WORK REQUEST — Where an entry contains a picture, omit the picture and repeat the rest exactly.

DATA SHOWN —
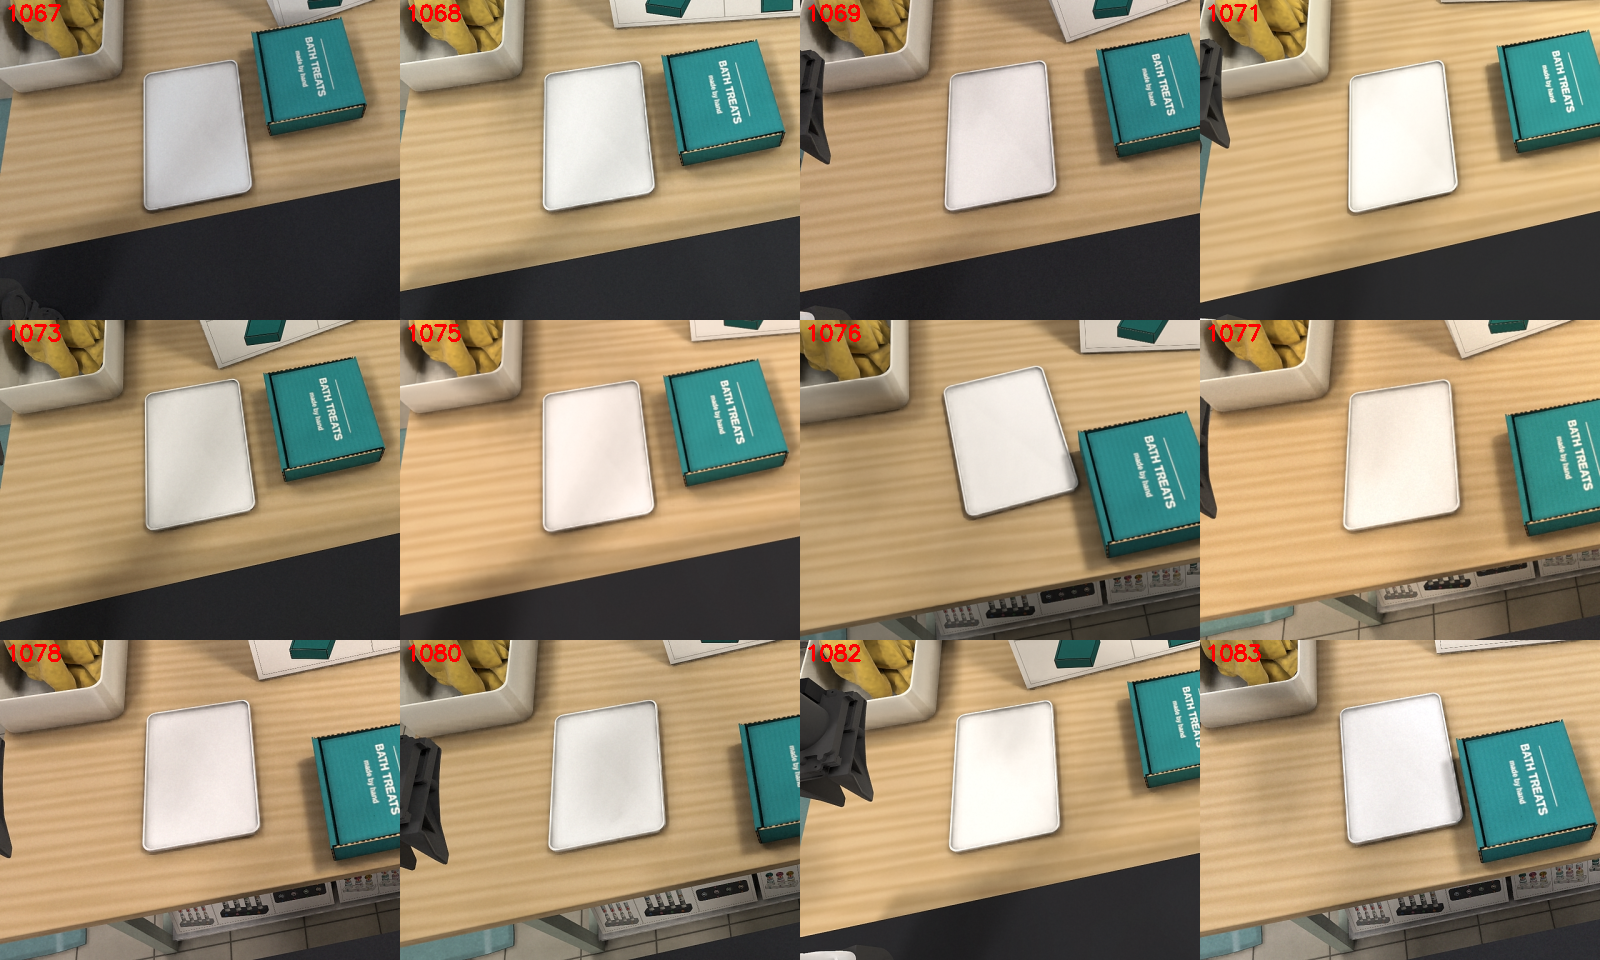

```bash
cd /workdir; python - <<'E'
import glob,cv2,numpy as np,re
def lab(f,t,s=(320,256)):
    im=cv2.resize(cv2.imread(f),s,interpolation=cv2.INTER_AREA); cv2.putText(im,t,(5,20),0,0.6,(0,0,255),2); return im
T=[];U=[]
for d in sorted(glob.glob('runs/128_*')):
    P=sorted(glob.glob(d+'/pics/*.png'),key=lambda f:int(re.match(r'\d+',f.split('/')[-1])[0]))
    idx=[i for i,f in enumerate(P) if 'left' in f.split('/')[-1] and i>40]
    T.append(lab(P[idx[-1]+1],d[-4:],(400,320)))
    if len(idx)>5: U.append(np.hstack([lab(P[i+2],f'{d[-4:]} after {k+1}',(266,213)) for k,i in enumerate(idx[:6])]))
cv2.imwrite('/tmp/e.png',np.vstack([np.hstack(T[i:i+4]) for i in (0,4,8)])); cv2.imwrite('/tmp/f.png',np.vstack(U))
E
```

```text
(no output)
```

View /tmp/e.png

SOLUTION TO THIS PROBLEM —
```bash
cd /workdir; python - <<'E'
import glob,cv2,numpy as np,re
def lab(f,t,s=(320,256)):
    im=cv2.resize(cv2.imread(f),s,interpolation=cv2.INTER_AREA); cv2.putText(im,t,(5,20),0,0.6,(0,0,255),2); return im
T=[];U=[]
for d in sorted(glob.glob('runs/128_*')):
    P=sorted(glob.glob(d+'/pics/*.png'),key=lambda f:int(re.match(r'\d+',f.split('/')[-1])[0]))
    idx=[i for i,f in enumerate(P) if 'left' in f.split('/')[-1] and i>40]
    T.append(lab(P[idx[-1]+1],d[-4:],(400,320)))
    if len(idx)>5: U.append(np.hstack([lab(P[i+2],f'{d[-4:]} after {k+1}',(266,213)) for k,i in enumerate(idx[:6])]))
cv2.imwrite('/tmp/e.png',np.vstack([np.hstack(T[i:i+4]) for i in (0,4,8)])); cv2.imwrite('/tmp/f.png',np.vstack(U))
E
```

```text
(no output)
```

View /tmp/e.png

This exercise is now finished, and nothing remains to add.